The Libraryization of Pop Culture – OR – The Pop Culturizaton of Libraries.

from everywhichway.wordpress.com

Since when are libraries cool? Those of us in the field know and have known this for a long time, and perhaps our patronage could say the same. But the larger American Pop Culture, with all its celebrity-gossip column kitchyness, and entertainment-hungry, bookless heathens, when did they get in on the secret? The more important question: if libraries are cool, does that change something important or inherent in the culture of librarianship, the way we interact with patrons, or the type of “service” libraries offer?

I’m sure many of you read, retweeted or bookmarked the article from NPR’s columnist Linda Holmes, on this exact topic. I had been pondering the interaction of libraries and pop culture since at heart I am, or once was, a scholar of pop culture, and Ms. Holmes article really hit on some great points. Here’s what I have noticed as a new-to-the-profession pop culture historian/nerd -

I think a lot of it boils down to digital preservation. The ability and access that is offered to everyone with a scanner and some server space has/is revolutionizing the way humans archive history. Scanning The Daily Swarm the other day, one my my favorite music news aggregator sites, I noticed that words like “database“and “archive” were showing up in more than a few article titles. Information collection is not only important, as we know, it is now easy, and the public, who are getting so darn good at the internets, are taking advantage of that fact and archiving the hell out of contemporary life as we know it.

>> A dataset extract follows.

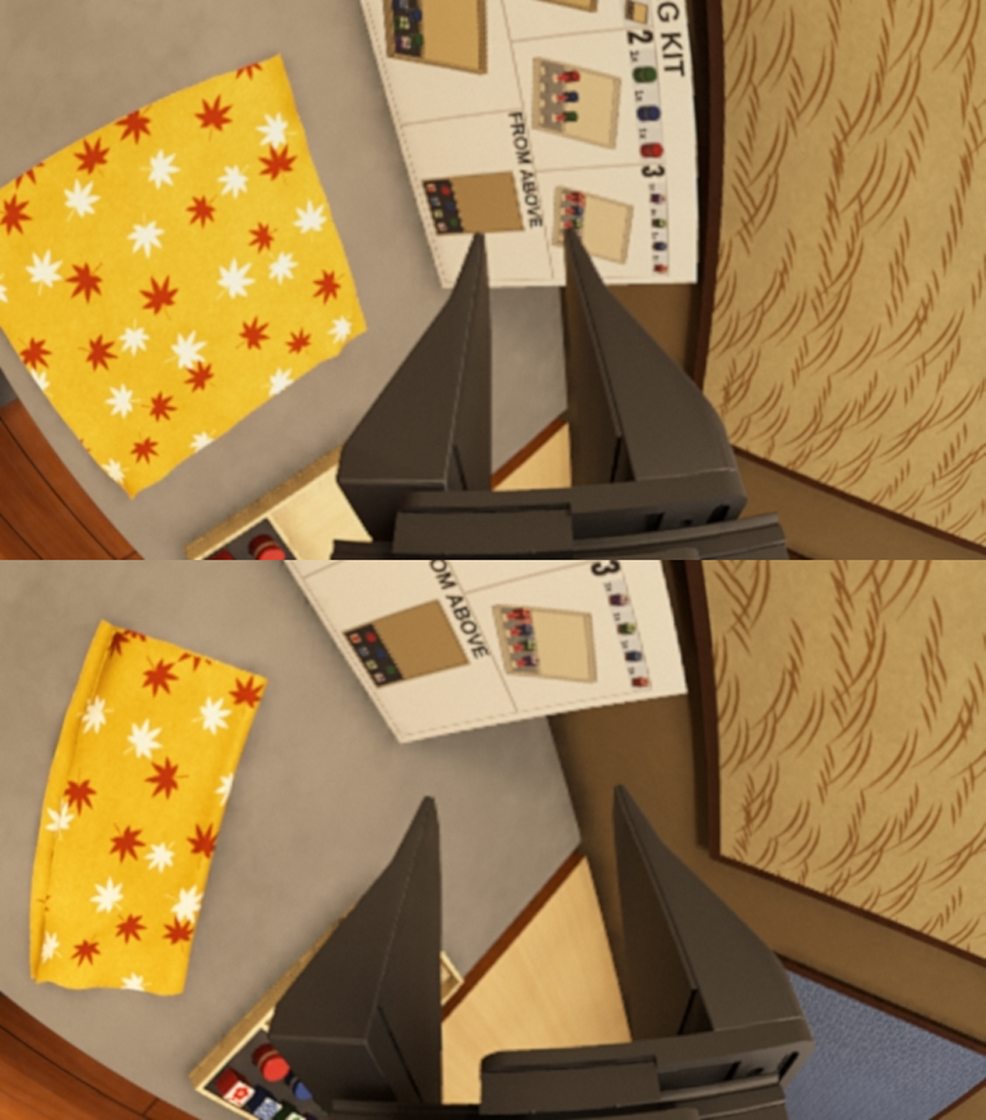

It is no surprise that the whole “free” thing is catching on too. In a culture obsessed with having it all, especially combined with the debates around the economic worth of music, the fact that there exists an institution that is founded on the premise of providing information, knowledge and access to everyone FOR FREE, is a major gamechanger.

Could we also consider the fact that perhaps Marilyn Johnson’s wonderful “This Book Is Overdue” introduced a pop culture audience to the “neo-librarian,” who looks, talks and acts more like a rock star than a stodgy professor? The superficial appeal of a workforce that is increasingly more young, hip and involved in culture cannot be underestimated. Not to mention that the neobrarians are often the ones bringing pop culture into the stacks, like my friends at the Jacksonville Public Library who have introduced a Zine collection to the circulation. (Don’t get me started on the shift of indie culture to mainstream and the effects that has had on indie media… that was my thesis topic in my former life!)

Libraries adapt and provide the services, skills and access that the culture desires and it should come as no surprise to anyone that the “media rooms,” Information Commons’, and Blogging 101 seminars are finally gaining mass appeal. Let’s ride the wave and impress the pop culture weenies with our aptitude to meet them where they are, Perez Hilton addiction and all.